“Directeur, ik ga niet kandideren voor uren in de tweede graad want ik geef liever les in de derde graad.”
Een vaste benoeming in het onderwijs brengt enkele belangrijke voordelen met zich mee. Naar mijn aanvoelen is het belangrijkste voordeel werkzekerheid. Een vaste benoeming geeft je het recht op werk (en de plicht om dat werk te presteren). Aan dat recht/deze plicht zijn natuurlijk grenzen en dat is waar ‘de reikwijdte van de vaste benoeming’ komt kijken.
A. HET AMBT
Een eerste beperking is het ambt waarin de vaste benoeming werd uitgesproken. Wie vastbenoemd werd als administratief medewerker kan later niet gevraagd worden (noch eisen) een job als leerkracht op te nemen. Er bestaan in het secundair onderwijs enkele tientallen ambten zoals directeur, leraar, administratief medewerker. ‘Leraar wiskunde’ is geen ambt, het ambt van een leraar wiskunde is leraar. Daarop is één uitzondering nl. ‘Leraar godsdienst’.
A’. HET VAK
Voor wie benoemd wordt in het ambt van leraar is er een tweede beperking nl. het vak. Kan een leerkracht Nederlands gevraagd worden (of eisen) om het vak wiskunde te geven? Elk schooljaar opnieuw bepaalt het schoolbestuur, bij de opdrachtverdeling, welke vakken het personeelslid zal geven. Ze kan daarbij kiezen uit de vakken waarvoor het personeelslid een vereist bekwaamheidsbewijs (VE) heeft. De leerkracht Nederlands kan dus niet gevraagd worden (evenmin kan het personeelslid dit opeisen) om wiskunde te geven als het daarvoor geen vereist bekwaamheidsbewijs heeft. Indien de vaste benoeming ten gunste van het personeelslid werd uitgesproken voor een voldoende geacht vak (VO) zit ook dit vak in de groep van vakken waaruit kan gekozen worden. Het is dus het schoolbestuur die bepaalt welke vakken er gegeven moeten worden maar binnen de wettelijke bepalingen.

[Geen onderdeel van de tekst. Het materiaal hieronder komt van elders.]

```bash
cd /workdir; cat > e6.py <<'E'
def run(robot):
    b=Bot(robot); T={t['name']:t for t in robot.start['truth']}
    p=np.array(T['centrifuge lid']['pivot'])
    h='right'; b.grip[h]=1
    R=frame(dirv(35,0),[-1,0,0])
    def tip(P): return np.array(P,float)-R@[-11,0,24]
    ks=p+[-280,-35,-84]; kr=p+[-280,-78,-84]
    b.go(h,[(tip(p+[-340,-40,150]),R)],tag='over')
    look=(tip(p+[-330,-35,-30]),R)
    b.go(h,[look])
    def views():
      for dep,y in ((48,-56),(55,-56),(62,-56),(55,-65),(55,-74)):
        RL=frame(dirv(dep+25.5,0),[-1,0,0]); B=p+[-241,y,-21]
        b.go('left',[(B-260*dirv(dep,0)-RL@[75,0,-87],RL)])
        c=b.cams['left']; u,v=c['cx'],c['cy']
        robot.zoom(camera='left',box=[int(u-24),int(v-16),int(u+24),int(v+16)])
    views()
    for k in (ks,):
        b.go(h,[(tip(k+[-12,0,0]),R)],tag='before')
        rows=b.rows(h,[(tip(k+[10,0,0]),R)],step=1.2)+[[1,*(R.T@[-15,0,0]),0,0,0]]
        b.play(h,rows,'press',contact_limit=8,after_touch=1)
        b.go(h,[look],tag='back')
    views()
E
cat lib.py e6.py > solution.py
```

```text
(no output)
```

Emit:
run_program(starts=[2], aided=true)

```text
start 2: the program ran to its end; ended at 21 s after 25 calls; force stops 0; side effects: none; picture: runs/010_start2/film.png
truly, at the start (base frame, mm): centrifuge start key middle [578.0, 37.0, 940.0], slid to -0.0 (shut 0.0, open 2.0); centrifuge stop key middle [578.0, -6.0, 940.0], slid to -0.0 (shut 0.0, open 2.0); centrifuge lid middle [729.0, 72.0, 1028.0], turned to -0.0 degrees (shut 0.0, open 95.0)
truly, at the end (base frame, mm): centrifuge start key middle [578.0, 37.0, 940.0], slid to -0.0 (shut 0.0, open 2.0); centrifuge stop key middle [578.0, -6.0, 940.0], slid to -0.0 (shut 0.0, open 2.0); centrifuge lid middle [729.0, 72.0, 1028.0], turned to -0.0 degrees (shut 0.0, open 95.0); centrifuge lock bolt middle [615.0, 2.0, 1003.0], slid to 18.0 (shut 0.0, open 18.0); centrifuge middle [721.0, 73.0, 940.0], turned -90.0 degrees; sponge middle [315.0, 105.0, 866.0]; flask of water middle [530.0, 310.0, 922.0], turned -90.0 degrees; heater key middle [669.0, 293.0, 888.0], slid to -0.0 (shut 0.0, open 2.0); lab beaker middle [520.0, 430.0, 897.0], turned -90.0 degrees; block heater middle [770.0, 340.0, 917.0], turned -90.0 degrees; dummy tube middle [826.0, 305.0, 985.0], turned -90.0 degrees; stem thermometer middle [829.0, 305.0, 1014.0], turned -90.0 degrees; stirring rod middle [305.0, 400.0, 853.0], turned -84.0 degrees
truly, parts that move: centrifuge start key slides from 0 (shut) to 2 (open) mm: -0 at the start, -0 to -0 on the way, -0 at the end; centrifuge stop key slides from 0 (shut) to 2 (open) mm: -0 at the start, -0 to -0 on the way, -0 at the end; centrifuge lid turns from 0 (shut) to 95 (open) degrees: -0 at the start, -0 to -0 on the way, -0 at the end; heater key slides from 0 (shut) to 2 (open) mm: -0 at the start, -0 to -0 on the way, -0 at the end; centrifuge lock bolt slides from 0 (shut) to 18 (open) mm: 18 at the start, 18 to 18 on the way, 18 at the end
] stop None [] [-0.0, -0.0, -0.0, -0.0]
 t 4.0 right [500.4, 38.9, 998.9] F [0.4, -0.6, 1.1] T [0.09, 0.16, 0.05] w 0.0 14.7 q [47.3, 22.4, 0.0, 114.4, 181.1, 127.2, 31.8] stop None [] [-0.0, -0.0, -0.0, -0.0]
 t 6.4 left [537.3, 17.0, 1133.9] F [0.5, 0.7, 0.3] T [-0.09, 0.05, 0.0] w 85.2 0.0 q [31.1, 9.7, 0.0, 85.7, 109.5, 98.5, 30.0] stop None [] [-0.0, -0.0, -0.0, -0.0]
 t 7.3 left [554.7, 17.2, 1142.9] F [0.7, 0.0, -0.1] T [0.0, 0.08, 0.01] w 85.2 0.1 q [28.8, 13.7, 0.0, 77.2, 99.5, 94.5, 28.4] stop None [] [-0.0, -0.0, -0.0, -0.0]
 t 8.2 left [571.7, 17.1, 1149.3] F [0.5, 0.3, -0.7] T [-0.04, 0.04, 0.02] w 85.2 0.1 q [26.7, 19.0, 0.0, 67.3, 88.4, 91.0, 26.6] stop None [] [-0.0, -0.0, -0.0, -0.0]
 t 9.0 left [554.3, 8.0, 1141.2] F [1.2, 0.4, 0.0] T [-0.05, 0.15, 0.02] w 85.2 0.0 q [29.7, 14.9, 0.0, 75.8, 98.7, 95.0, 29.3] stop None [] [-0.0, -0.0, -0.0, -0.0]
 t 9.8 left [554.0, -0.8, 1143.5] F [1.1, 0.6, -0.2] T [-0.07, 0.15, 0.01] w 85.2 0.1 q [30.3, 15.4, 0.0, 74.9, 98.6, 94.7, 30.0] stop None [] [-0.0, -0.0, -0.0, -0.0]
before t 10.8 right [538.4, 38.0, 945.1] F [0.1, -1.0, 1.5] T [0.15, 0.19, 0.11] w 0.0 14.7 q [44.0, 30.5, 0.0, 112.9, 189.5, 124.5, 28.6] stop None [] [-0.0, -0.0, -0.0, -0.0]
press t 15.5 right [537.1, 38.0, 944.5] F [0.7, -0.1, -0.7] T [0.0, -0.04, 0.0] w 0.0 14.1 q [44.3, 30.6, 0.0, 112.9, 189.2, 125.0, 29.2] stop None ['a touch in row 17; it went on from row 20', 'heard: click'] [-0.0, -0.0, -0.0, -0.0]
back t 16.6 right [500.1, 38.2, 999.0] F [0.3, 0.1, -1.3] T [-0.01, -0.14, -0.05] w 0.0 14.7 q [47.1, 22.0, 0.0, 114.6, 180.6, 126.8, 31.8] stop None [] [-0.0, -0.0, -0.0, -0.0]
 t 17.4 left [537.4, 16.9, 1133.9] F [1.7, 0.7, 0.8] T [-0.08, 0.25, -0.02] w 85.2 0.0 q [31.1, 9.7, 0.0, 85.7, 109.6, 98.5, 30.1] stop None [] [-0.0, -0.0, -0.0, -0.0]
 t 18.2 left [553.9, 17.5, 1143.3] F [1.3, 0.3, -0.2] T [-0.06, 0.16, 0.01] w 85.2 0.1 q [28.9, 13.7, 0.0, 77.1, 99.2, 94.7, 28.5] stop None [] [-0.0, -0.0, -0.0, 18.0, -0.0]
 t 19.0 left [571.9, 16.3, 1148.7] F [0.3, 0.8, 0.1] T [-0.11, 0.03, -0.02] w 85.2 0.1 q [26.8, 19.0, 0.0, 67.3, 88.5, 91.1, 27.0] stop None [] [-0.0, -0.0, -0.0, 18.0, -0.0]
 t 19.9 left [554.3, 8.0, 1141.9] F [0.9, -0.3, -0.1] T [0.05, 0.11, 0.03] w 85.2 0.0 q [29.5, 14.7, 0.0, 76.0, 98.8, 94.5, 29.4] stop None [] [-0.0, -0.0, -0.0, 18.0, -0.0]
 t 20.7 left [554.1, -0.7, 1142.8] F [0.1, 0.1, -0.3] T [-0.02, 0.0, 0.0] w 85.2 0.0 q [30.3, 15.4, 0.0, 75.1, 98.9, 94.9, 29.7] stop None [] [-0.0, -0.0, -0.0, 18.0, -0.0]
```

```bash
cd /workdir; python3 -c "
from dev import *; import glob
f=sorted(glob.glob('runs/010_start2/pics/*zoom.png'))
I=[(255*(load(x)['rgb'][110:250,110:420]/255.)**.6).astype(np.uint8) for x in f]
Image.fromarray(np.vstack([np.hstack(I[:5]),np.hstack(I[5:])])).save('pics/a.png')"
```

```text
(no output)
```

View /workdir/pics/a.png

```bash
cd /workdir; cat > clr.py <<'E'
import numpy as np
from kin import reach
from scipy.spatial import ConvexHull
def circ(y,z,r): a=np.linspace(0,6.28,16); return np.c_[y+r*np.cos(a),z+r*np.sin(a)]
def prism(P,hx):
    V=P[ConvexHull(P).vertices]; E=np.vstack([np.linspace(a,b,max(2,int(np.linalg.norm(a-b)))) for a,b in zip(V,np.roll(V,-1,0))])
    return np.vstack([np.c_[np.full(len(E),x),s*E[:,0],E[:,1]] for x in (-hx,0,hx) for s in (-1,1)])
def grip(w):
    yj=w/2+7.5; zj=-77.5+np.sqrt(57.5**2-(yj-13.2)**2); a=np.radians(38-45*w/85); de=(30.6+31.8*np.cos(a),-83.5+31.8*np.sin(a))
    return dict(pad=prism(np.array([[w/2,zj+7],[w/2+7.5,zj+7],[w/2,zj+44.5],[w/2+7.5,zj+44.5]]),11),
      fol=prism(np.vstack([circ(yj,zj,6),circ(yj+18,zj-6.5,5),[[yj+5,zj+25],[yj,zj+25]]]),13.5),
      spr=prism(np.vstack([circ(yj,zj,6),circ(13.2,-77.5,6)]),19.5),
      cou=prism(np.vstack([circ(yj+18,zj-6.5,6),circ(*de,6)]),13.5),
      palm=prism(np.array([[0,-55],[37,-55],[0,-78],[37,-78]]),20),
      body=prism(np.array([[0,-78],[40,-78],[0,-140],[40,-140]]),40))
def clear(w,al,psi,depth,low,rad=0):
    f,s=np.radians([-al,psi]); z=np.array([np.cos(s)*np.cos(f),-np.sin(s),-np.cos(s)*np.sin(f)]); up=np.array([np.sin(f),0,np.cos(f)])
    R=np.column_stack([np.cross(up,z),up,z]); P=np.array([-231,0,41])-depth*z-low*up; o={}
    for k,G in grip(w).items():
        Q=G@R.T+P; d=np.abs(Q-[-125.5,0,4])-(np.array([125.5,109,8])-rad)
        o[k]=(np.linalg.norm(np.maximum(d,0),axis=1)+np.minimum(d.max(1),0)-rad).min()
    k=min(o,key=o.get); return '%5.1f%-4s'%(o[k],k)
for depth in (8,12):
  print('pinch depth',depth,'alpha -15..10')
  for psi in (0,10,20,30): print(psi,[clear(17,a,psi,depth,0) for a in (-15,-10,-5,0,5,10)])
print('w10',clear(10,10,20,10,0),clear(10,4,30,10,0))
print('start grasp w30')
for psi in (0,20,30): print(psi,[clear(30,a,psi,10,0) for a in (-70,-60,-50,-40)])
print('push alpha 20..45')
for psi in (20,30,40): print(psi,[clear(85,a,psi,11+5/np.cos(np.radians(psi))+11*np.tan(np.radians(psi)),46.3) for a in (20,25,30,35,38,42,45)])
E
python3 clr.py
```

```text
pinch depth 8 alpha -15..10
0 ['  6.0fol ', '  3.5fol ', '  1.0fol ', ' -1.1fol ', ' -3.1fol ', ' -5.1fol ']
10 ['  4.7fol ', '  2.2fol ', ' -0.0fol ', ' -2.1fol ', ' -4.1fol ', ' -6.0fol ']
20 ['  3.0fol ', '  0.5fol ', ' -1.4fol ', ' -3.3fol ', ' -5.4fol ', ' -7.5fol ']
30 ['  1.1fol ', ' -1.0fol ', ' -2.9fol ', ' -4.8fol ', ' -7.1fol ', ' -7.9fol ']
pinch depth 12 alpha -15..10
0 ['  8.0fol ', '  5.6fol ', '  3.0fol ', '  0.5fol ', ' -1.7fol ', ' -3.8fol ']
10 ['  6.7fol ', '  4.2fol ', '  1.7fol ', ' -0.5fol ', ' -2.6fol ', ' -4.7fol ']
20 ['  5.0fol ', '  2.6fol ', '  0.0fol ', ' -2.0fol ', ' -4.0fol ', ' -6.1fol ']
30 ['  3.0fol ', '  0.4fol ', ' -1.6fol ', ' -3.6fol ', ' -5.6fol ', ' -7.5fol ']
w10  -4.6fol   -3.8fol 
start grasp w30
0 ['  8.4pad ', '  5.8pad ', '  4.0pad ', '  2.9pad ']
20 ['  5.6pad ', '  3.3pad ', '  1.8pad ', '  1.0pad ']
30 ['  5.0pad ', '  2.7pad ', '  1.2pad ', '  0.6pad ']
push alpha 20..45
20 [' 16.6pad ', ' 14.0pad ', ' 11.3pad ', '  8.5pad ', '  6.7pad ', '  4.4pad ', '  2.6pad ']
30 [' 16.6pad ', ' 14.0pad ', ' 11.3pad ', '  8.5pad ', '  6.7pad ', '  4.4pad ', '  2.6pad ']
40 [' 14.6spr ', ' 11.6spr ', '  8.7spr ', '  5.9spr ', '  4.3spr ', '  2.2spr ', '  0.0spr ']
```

Het is dus een foute veronderstelling (die bij veel mensen leeft) dat ze recht hebben op een job als leerkracht Frans omdat ze gekandideerd hebben voor een vaste benoeming als leerkracht Frans. Als je voor zowel Frans als Engels een vereist bekwaamheidsbewijs hebt, dan kan je wel gekandideerd hebben voor leerkracht Frans maar de rest van je leven Engels moeten geven.
Maaike studeerde voor leerkracht Geschiedenis – Nederlands. Ze kandideerde voor een voltijdse opdracht als leerkracht Nederlands in de tweede graad TSO. Toch kan het schoolbestuur ervoor kiezen om haar het volgende jaar aan stellen als leerkracht Geschiedenis in de eerste graad. Dit vak (Geschiedenis in de eerste graad) is immers een vak waarvoor zij een vereist bekwaamheidsbewijs heeft.
B. HET VOLUME
Een volgende logische beperking is het volume. Als je een vaste benoeming kreeg van pakweg 10 %, dan kan je de rechten die hand in hand gaan met een vaste benoeming ook maar opeisen voor 10 %.
C. DE AFFECTATIE
Bij een vaste benoeming komt meteen ook een affectatie. Dat wil zeggen dat de vaste benoeming wordt vastgeklikt aan een school. Het is uiteraard de school waar je gekandideerd hebt voor vaste benoeming. De rechten die je krijgt met een vaste benoeming kan je enkel in die school doen gelden. Je kan perfect voor 10% geaffecteerd zijn in school A, 30% in school B, 20% in school C …
D. HET SALARIS
Het salaris maakt geen onderdeel uit van de reikwijdte vaste benoeming maar is wel het vermelden waard. Een vastbenoemde personeelslid heeft immers recht op een aanstelling binnen “hetzelfde ambt”. Deze term omvat 3 voorwaarden waarvan je we er twee hebben behandeld en waarvan het salaris de derde voorwaarde is.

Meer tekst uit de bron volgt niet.